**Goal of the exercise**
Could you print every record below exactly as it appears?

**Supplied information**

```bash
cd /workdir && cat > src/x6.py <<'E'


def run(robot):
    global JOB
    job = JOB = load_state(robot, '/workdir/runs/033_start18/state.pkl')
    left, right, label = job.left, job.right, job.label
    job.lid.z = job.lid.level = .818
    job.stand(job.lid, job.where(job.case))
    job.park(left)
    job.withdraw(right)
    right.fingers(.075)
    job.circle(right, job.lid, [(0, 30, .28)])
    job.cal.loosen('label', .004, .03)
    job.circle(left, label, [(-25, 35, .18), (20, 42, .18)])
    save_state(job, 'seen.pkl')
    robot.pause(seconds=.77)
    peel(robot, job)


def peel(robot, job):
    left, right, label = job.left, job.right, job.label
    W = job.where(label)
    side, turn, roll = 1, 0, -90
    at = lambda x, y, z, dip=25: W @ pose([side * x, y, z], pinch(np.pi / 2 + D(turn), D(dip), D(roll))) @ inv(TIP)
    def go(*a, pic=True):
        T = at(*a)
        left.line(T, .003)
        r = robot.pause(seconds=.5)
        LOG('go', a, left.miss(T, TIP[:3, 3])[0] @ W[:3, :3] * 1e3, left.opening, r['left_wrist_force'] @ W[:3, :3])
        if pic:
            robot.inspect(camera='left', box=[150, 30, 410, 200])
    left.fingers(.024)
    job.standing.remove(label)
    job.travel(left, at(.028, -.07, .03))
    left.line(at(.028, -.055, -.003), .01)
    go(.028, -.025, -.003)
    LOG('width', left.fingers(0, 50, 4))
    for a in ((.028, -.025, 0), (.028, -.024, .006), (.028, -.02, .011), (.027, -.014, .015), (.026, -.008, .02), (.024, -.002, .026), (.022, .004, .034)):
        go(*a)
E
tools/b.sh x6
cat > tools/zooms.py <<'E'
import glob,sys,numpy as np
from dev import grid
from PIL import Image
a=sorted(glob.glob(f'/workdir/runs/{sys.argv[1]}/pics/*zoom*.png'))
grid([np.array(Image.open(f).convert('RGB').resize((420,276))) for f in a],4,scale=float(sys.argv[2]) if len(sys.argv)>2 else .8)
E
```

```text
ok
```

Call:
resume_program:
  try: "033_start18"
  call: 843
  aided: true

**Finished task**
```bash
cd /workdir && cat > src/x6.py <<'E'


def run(robot):
    global JOB
    job = JOB = load_state(robot, '/workdir/runs/033_start18/state.pkl')
    left, right, label = job.left, job.right, job.label
    job.lid.z = job.lid.level = .818
    job.stand(job.lid, job.where(job.case))
    job.park(left)
    job.withdraw(right)
    right.fingers(.075)
    job.circle(right, job.lid, [(0, 30, .28)])
    job.cal.loosen('label', .004, .03)
    job.circle(left, label, [(-25, 35, .18), (20, 42, .18)])
    save_state(job, 'seen.pkl')
    robot.pause(seconds=.77)
    peel(robot, job)


def peel(robot, job):
    left, right, label = job.left, job.right, job.label
    W = job.where(label)
    side, turn, roll = 1, 0, -90
    at = lambda x, y, z, dip=25: W @ pose([side * x, y, z], pinch(np.pi / 2 + D(turn), D(dip), D(roll))) @ inv(TIP)
    def go(*a, pic=True):
        T = at(*a)
        left.line(T, .003)
        r = robot.pause(seconds=.5)
        LOG('go', a, left.miss(T, TIP[:3, 3])[0] @ W[:3, :3] * 1e3, left.opening, r['left_wrist_force'] @ W[:3, :3])
        if pic:
            robot.inspect(camera='left', box=[150, 30, 410, 200])
    left.fingers(.024)
    job.standing.remove(label)
    job.travel(left, at(.028, -.07, .03))
    left.line(at(.028, -.055, -.003), .01)
    go(.028, -.025, -.003)
    LOG('width', left.fingers(0, 50, 4))
    for a in ((.028, -.025, 0), (.028, -.024, .006), (.028, -.02, .011), (.027, -.014, .015), (.026, -.008, .02), (.024, -.002, .026), (.022, .004, .034)):
        go(*a)
E
tools/b.sh x6
cat > tools/zooms.py <<'E'
import glob,sys,numpy as np
from dev import grid
from PIL import Image
a=sorted(glob.glob(f'/workdir/runs/{sys.argv[1]}/pics/*zoom*.png'))
grid([np.array(Image.open(f).convert('RGB').resize((420,276))) for f in a],4,scale=float(sys.argv[2]) if len(sys.argv)>2 else .8)
E
```

```text
ok
```

Call:
resume_program:
  try: "033_start18"
  call: 843
  aided: true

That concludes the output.